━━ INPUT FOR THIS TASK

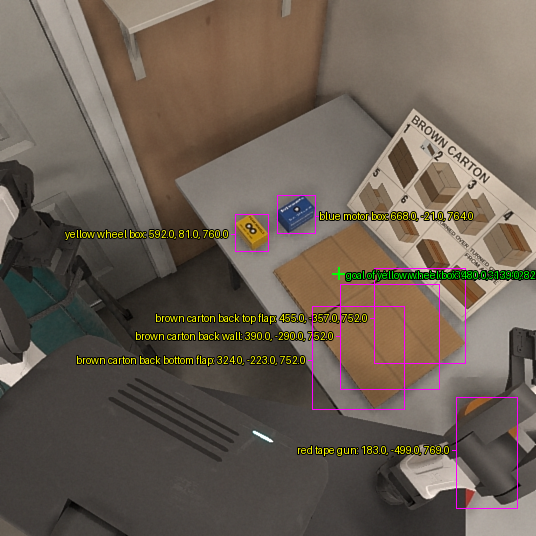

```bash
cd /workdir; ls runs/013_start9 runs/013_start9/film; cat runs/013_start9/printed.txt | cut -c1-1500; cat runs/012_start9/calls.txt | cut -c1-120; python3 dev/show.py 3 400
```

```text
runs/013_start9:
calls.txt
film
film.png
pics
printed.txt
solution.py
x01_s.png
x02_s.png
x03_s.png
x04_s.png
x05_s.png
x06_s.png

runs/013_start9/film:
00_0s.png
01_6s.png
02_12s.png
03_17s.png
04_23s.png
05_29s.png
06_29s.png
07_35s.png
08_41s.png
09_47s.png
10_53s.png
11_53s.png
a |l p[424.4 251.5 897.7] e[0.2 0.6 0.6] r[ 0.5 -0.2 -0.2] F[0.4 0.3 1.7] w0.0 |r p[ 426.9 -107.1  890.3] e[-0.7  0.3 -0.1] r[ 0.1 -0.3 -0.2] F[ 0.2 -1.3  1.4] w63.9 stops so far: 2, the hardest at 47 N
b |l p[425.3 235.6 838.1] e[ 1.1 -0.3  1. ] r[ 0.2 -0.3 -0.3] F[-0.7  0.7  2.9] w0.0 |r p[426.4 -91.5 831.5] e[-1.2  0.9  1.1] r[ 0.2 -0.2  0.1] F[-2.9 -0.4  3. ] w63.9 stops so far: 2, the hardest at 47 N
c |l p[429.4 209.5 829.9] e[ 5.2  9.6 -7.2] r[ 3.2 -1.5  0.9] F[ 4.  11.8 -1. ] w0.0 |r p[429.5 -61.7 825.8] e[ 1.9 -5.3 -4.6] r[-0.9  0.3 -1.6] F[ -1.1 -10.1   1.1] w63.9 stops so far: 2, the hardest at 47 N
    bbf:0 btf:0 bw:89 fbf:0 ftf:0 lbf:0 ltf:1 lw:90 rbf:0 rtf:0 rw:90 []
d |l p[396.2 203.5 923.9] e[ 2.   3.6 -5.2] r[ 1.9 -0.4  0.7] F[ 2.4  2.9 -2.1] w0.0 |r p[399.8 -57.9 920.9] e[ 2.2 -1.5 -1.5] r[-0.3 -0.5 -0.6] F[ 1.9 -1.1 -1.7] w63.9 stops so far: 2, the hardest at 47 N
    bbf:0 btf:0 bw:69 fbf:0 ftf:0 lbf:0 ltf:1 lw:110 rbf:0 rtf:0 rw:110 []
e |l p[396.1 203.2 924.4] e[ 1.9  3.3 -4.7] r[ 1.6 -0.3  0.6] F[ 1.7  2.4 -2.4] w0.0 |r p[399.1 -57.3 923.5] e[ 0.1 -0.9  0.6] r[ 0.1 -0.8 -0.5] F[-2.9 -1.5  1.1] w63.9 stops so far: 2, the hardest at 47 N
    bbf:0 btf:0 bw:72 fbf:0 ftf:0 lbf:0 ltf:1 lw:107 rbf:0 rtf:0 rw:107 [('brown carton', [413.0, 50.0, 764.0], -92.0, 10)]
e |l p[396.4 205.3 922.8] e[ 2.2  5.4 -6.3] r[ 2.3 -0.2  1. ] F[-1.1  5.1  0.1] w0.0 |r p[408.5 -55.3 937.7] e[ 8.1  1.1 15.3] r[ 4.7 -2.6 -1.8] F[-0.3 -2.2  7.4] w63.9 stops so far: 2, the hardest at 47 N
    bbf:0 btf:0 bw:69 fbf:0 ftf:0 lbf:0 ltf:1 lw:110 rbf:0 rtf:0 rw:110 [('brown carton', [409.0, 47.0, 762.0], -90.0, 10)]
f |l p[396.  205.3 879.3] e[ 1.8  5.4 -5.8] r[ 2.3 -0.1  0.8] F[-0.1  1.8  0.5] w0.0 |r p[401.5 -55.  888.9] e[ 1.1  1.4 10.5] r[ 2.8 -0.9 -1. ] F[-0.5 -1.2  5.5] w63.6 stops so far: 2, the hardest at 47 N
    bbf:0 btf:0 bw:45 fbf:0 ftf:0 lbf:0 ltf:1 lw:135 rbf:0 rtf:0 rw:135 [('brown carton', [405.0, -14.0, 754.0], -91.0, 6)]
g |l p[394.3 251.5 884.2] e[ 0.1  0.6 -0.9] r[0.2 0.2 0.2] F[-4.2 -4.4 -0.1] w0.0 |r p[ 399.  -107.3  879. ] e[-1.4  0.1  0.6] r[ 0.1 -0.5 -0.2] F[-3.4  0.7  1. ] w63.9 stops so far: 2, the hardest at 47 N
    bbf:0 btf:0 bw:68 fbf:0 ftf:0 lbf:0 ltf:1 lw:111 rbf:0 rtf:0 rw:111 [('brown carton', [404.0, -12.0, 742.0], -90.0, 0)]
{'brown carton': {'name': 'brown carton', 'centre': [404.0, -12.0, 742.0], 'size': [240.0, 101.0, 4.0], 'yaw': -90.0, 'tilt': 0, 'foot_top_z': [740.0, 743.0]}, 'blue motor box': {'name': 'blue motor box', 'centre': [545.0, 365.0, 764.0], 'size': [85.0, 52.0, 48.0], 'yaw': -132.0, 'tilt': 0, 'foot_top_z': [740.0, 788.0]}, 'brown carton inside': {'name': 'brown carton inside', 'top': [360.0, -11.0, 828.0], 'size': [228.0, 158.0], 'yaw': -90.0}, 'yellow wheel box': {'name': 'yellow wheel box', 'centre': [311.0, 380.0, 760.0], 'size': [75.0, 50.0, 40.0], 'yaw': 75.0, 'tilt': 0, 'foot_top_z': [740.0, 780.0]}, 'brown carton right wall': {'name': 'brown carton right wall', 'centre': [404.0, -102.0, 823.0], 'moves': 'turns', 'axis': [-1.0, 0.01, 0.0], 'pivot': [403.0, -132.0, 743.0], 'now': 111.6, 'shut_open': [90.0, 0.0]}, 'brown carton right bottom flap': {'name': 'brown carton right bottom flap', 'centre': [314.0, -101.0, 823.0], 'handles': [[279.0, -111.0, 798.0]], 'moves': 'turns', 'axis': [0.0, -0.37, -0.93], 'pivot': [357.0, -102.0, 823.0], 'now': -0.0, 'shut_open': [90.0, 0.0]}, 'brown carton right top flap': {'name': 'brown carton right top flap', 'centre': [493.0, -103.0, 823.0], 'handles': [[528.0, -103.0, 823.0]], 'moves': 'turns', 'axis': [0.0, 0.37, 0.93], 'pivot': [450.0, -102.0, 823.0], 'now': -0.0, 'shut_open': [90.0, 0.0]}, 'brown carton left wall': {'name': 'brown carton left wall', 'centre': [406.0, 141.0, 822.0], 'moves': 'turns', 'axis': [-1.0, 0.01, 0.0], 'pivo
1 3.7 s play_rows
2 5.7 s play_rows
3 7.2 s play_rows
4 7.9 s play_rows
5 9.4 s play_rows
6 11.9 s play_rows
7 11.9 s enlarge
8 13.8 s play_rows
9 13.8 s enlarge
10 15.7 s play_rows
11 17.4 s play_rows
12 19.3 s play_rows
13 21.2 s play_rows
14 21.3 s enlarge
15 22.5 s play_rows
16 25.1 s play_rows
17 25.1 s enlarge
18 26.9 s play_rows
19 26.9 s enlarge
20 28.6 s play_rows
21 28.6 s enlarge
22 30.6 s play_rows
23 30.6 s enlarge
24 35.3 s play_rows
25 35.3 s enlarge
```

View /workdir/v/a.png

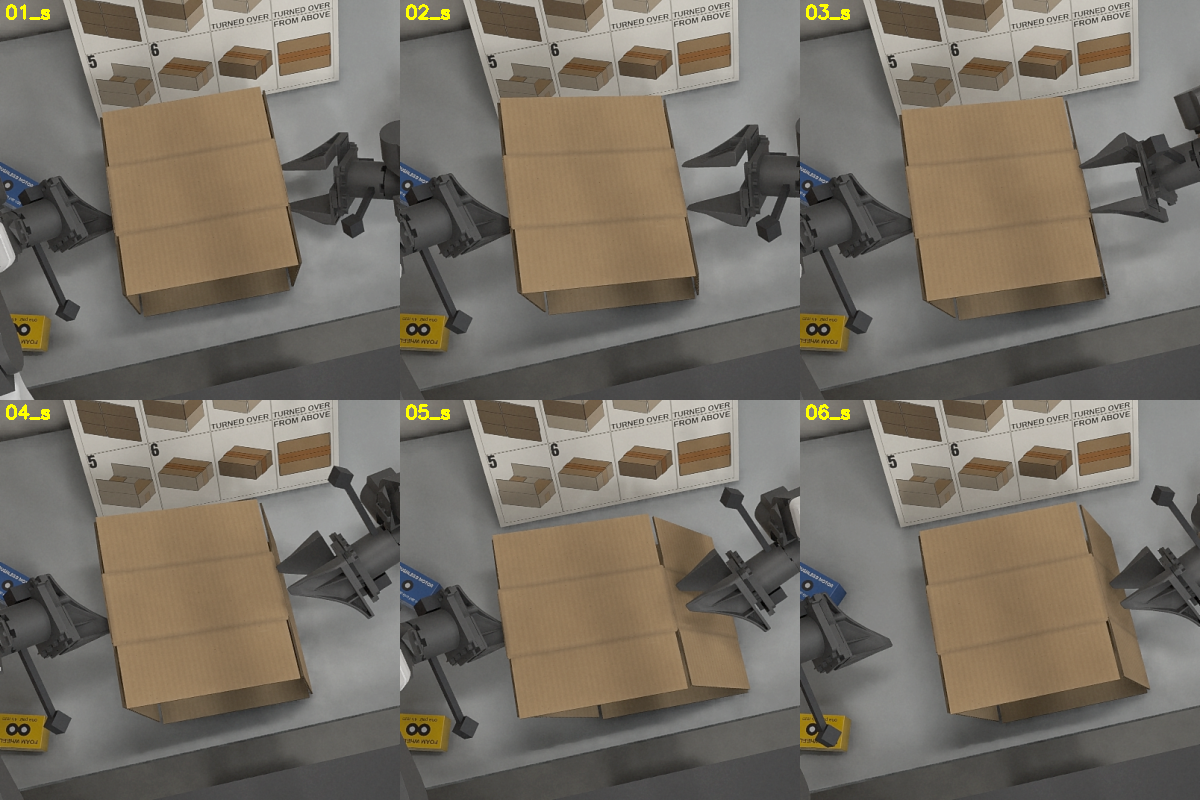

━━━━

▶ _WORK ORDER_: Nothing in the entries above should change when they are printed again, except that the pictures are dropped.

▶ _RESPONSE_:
```bash
cd /workdir; ls runs/013_start9 runs/013_start9/film; cat runs/013_start9/printed.txt | cut -c1-1500; cat runs/012_start9/calls.txt | cut -c1-120; python3 dev/show.py 3 400
```

```text
runs/013_start9:
calls.txt
film
film.png
pics
printed.txt
solution.py
x01_s.png
x02_s.png
x03_s.png
x04_s.png
x05_s.png
x06_s.png

runs/013_start9/film:
00_0s.png
01_6s.png
02_12s.png
03_17s.png
04_23s.png
05_29s.png
06_29s.png
07_35s.png
08_41s.png
09_47s.png
10_53s.png
11_53s.png
a |l p[424.4 251.5 897.7] e[0.2 0.6 0.6] r[ 0.5 -0.2 -0.2] F[0.4 0.3 1.7] w0.0 |r p[ 426.9 -107.1  890.3] e[-0.7  0.3 -0.1] r[ 0.1 -0.3 -0.2] F[ 0.2 -1.3  1.4] w63.9 stops so far: 2, the hardest at 47 N
b |l p[425.3 235.6 838.1] e[ 1.1 -0.3  1. ] r[ 0.2 -0.3 -0.3] F[-0.7  0.7  2.9] w0.0 |r p[426.4 -91.5 831.5] e[-1.2  0.9  1.1] r[ 0.2 -0.2  0.1] F[-2.9 -0.4  3. ] w63.9 stops so far: 2, the hardest at 47 N
c |l p[429.4 209.5 829.9] e[ 5.2  9.6 -7.2] r[ 3.2 -1.5  0.9] F[ 4.  11.8 -1. ] w0.0 |r p[429.5 -61.7 825.8] e[ 1.9 -5.3 -4.6] r[-0.9  0.3 -1.6] F[ -1.1 -10.1   1.1] w63.9 stops so far: 2, the hardest at 47 N
    bbf:0 btf:0 bw:89 fbf:0 ftf:0 lbf:0 ltf:1 lw:90 rbf:0 rtf:0 rw:90 []
d |l p[396.2 203.5 923.9] e[ 2.   3.6 -5.2] r[ 1.9 -0.4  0.7] F[ 2.4  2.9 -2.1] w0.0 |r p[399.8 -57.9 920.9] e[ 2.2 -1.5 -1.5] r[-0.3 -0.5 -0.6] F[ 1.9 -1.1 -1.7] w63.9 stops so far: 2, the hardest at 47 N
    bbf:0 btf:0 bw:69 fbf:0 ftf:0 lbf:0 ltf:1 lw:110 rbf:0 rtf:0 rw:110 []
e |l p[396.1 203.2 924.4] e[ 1.9  3.3 -4.7] r[ 1.6 -0.3  0.6] F[ 1.7  2.4 -2.4] w0.0 |r p[399.1 -57.3 923.5] e[ 0.1 -0.9  0.6] r[ 0.1 -0.8 -0.5] F[-2.9 -1.5  1.1] w63.9 stops so far: 2, the hardest at 47 N
    bbf:0 btf:0 bw:72 fbf:0 ftf:0 lbf:0 ltf:1 lw:107 rbf:0 rtf:0 rw:107 [('brown carton', [413.0, 50.0, 764.0], -92.0, 10)]
e |l p[396.4 205.3 922.8] e[ 2.2  5.4 -6.3] r[ 2.3 -0.2  1. ] F[-1.1  5.1  0.1] w0.0 |r p[408.5 -55.3 937.7] e[ 8.1  1.1 15.3] r[ 4.7 -2.6 -1.8] F[-0.3 -2.2  7.4] w63.9 stops so far: 2, the hardest at 47 N
    bbf:0 btf:0 bw:69 fbf:0 ftf:0 lbf:0 ltf:1 lw:110 rbf:0 rtf:0 rw:110 [('brown carton', [409.0, 47.0, 762.0], -90.0, 10)]
f |l p[396.  205.3 879.3] e[ 1.8  5.4 -5.8] r[ 2.3 -0.1  0.8] F[-0.1  1.8  0.5] w0.0 |r p[401.5 -55.  888.9] e[ 1.1  1.4 10.5] r[ 2.8 -0.9 -1. ] F[-0.5 -1.2  5.5] w63.6 stops so far: 2, the hardest at 47 N
    bbf:0 btf:0 bw:45 fbf:0 ftf:0 lbf:0 ltf:1 lw:135 rbf:0 rtf:0 rw:135 [('brown carton', [405.0, -14.0, 754.0], -91.0, 6)]
g |l p[394.3 251.5 884.2] e[ 0.1  0.6 -0.9] r[0.2 0.2 0.2] F[-4.2 -4.4 -0.1] w0.0 |r p[ 399.  -107.3  879. ] e[-1.4  0.1  0.6] r[ 0.1 -0.5 -0.2] F[-3.4  0.7  1. ] w63.9 stops so far: 2, the hardest at 47 N
    bbf:0 btf:0 bw:68 fbf:0 ftf:0 lbf:0 ltf:1 lw:111 rbf:0 rtf:0 rw:111 [('brown carton', [404.0, -12.0, 742.0], -90.0, 0)]
{'brown carton': {'name': 'brown carton', 'centre': [404.0, -12.0, 742.0], 'size': [240.0, 101.0, 4.0], 'yaw': -90.0, 'tilt': 0, 'foot_top_z': [740.0, 743.0]}, 'blue motor box': {'name': 'blue motor box', 'centre': [545.0, 365.0, 764.0], 'size': [85.0, 52.0, 48.0], 'yaw': -132.0, 'tilt': 0, 'foot_top_z': [740.0, 788.0]}, 'brown carton inside': {'name': 'brown carton inside', 'top': [360.0, -11.0, 828.0], 'size': [228.0, 158.0], 'yaw': -90.0}, 'yellow wheel box': {'name': 'yellow wheel box', 'centre': [311.0, 380.0, 760.0], 'size': [75.0, 50.0, 40.0], 'yaw': 75.0, 'tilt': 0, 'foot_top_z': [740.0, 780.0]}, 'brown carton right wall': {'name': 'brown carton right wall', 'centre': [404.0, -102.0, 823.0], 'moves': 'turns', 'axis': [-1.0, 0.01, 0.0], 'pivot': [403.0, -132.0, 743.0], 'now': 111.6, 'shut_open': [90.0, 0.0]}, 'brown carton right bottom flap': {'name': 'brown carton right bottom flap', 'centre': [314.0, -101.0, 823.0], 'handles': [[279.0, -111.0, 798.0]], 'moves': 'turns', 'axis': [0.0, -0.37, -0.93], 'pivot': [357.0, -102.0, 823.0], 'now': -0.0, 'shut_open': [90.0, 0.0]}, 'brown carton right top flap': {'name': 'brown carton right top flap', 'centre': [493.0, -103.0, 823.0], 'handles': [[528.0, -103.0, 823.0]], 'moves': 'turns', 'axis': [0.0, 0.37, 0.93], 'pivot': [450.0, -102.0, 823.0], 'now': -0.0, 'shut_open': [90.0, 0.0]}, 'brown carton left wall': {'name': 'brown carton left wall', 'centre': [406.0, 141.0, 822.0], 'moves': 'turns', 'axis': [-1.0, 0.01, 0.0], 'pivo
1 3.7 s play_rows
2 5.7 s play_rows
3 7.2 s play_rows
4 7.9 s play_rows
5 9.4 s play_rows
6 11.9 s play_rows
7 11.9 s enlarge
8 13.8 s play_rows
9 13.8 s enlarge
10 15.7 s play_rows
11 17.4 s play_rows
12 19.3 s play_rows
13 21.2 s play_rows
14 21.3 s enlarge
15 22.5 s play_rows
16 25.1 s play_rows
17 25.1 s enlarge
18 26.9 s play_rows
19 26.9 s enlarge
20 28.6 s play_rows
21 28.6 s enlarge
22 30.6 s play_rows
23 30.6 s enlarge
24 35.3 s play_rows
25 35.3 s enlarge
```

View /workdir/v/a.png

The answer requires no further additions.